Edit to add: Why am I making friends with a teenager? I wasn’t trying to, we were connecting over the fact that we live in the middle of nowhere & it’s really hard to make friends here unless you grew up here (which neither of us did). So he literally verbatim said “Well our parents are friends so we should be too, we should go get drinks together sometime.” I guess I should’ve said no but both our parents were there at the time & thought it was a great idea. & I really thought it was clear from the beginning that we were doing this *as friends.* Guess hindsight is 20/20 & I should’ve said no.

7 comments
  1. Question: why are you trying to be platonic friends with teenage boys in the first place? You’re 24.

  2. ” Hey, I really enjoyed our outing and I enjoy spending time with you, we work great as friends ! “

  3. “I apologize for giving you the wrong impression. It wasn’t a date. It didn’t feel like one to me.” Then yeah, don’t plan platonic date like functions in the future, especially with close family friends. The foreshadowing you felt was the indication this wasn’t a meal you should go to this meal.

  4. >“I felt too awkward to say it when you dropped me off but it felt like a date to me.”

    I’m sorry for the confusion, but it definitely was not a date. We’re friends, and that’s it. I don’t think we should go to breakfast or anything else one-on-one that might lead to more confusion, as I don’t want to lead you on.

  5. Just very gently say something like the “I never wanted to give you the impression this was a date, you’re a very sweet *young* man and I’m older than your oldest sister. That’s not a road you and I need to go down ever.”

    Than maybe something like “Let’s go get ice cream champ” *gentle fake punch on the arm”

    I think that would get the point across and break the tension.

  6. >I thought to myself “Okay, that was a little weird, but I was clear that this wasn’t a date so things should be fine after a brief period of awkwardness.”

    It’s almost cute that you thought it would be that easy.

    >Well, that’s apparently not the case, because he texted me the next day (today) saying “I felt too awkward to say it when you dropped me off but it felt like a date to me.” He also asked me to get breakfast. I’ve been ignoring his texts all day because I have no idea what to say.

    You need to be honest that you’re not interested in dating him. Point blank.

    >We’re neighbors & our parents are friends so I’m gonna see him a lot no matter what, so I need a way to let him down easy while being clear that no, we will never date.

    “Look, I’m sorry if you got the wrong impression, but I had no interest in you beyond a family friend, and that’s not going to change.”

    That’s it. You don’t need to say more, no need to explain or justify your reasons. And don’t be afraid to hurt his feeling. Sometimes being too nice about it just makes it worse. If he tries to press you for more, just say *”because I said so.”* If he gets pissy after that, ignore him. If it affects your parents’ friendship, they’ll have to deal with it. But it won’t be your fault. And sure, you can still be civil when you happen to see him, but you don’t need to go out of your way to engage him (and do NOT try to remain “friends,” such as going out platonically, *that will not work*).

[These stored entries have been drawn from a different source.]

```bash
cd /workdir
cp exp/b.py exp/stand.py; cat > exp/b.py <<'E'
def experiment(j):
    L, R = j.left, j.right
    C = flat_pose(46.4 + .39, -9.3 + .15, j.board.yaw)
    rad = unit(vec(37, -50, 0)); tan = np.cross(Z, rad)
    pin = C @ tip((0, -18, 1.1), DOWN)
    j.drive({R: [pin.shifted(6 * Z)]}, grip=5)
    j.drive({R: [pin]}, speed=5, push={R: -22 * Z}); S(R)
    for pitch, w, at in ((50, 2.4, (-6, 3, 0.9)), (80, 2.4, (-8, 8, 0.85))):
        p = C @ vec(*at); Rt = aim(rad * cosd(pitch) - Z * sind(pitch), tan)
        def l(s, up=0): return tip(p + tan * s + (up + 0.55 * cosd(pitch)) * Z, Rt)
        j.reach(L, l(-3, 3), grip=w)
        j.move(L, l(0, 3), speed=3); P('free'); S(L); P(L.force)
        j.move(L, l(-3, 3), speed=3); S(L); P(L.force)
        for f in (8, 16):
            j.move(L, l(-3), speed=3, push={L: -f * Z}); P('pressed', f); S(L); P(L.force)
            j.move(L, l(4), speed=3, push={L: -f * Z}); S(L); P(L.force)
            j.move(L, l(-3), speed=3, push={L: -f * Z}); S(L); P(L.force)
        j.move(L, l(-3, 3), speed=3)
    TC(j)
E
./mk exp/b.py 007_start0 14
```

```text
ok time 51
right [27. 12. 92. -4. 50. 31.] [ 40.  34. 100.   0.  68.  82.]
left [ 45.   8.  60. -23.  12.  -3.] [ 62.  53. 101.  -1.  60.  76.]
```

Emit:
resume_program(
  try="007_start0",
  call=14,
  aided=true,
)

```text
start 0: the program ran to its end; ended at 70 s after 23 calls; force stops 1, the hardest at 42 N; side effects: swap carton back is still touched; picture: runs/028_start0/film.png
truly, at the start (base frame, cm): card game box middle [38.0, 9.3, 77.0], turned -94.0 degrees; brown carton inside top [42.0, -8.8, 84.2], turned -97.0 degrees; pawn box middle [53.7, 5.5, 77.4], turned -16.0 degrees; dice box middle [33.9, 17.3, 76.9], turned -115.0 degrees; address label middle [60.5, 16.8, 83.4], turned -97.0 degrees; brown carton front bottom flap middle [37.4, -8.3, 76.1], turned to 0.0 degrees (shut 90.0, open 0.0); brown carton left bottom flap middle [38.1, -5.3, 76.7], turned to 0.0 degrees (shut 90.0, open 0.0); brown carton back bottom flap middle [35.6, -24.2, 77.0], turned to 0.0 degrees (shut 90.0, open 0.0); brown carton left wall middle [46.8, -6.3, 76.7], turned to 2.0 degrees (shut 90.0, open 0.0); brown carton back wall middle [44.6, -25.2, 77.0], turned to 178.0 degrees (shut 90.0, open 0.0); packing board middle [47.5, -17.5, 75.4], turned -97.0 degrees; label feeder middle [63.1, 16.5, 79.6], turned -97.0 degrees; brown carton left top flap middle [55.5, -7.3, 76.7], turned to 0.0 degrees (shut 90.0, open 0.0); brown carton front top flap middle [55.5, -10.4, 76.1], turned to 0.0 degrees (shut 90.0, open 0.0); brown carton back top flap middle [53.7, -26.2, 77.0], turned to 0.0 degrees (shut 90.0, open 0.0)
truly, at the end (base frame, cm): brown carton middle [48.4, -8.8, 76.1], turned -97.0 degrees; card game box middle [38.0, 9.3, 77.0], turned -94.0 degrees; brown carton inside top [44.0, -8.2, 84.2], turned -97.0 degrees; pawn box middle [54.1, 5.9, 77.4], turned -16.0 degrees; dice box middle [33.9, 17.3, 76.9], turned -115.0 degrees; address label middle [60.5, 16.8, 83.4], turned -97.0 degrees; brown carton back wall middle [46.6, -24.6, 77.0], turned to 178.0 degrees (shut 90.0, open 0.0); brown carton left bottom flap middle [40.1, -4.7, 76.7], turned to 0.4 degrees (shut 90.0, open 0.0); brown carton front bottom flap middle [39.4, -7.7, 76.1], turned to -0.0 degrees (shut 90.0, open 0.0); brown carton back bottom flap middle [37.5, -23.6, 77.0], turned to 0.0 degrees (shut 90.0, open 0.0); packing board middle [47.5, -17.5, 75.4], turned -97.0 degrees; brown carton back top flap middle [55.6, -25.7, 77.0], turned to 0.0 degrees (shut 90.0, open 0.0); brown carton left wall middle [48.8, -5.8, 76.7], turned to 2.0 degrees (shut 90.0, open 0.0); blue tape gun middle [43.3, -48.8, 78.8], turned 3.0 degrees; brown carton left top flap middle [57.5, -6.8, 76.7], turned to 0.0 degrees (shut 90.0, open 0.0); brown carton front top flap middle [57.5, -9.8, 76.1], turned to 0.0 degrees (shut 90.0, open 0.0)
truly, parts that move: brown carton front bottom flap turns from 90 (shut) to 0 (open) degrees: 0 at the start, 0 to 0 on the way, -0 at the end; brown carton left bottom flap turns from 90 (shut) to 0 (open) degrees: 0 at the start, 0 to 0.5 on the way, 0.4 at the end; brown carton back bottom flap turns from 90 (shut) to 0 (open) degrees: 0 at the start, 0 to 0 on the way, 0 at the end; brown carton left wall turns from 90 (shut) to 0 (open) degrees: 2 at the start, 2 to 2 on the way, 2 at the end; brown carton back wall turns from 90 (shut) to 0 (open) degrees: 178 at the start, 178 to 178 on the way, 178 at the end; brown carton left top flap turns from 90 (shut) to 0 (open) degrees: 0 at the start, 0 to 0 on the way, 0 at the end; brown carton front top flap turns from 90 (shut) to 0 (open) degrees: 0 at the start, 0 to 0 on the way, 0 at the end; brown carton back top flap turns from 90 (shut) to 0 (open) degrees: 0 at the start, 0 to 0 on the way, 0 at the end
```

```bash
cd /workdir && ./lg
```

  7. In response to your query, as I said yesterday it was not a date, it was as you suggested a night out with a friend. I already made my position clear and I will not be pursuing any relationship with you. In resepct for your parents I will not mention that you have been pressuring me, but if you continue I will consider it harrassment.

    To be very clear I am not in any way interested in a relationship with you.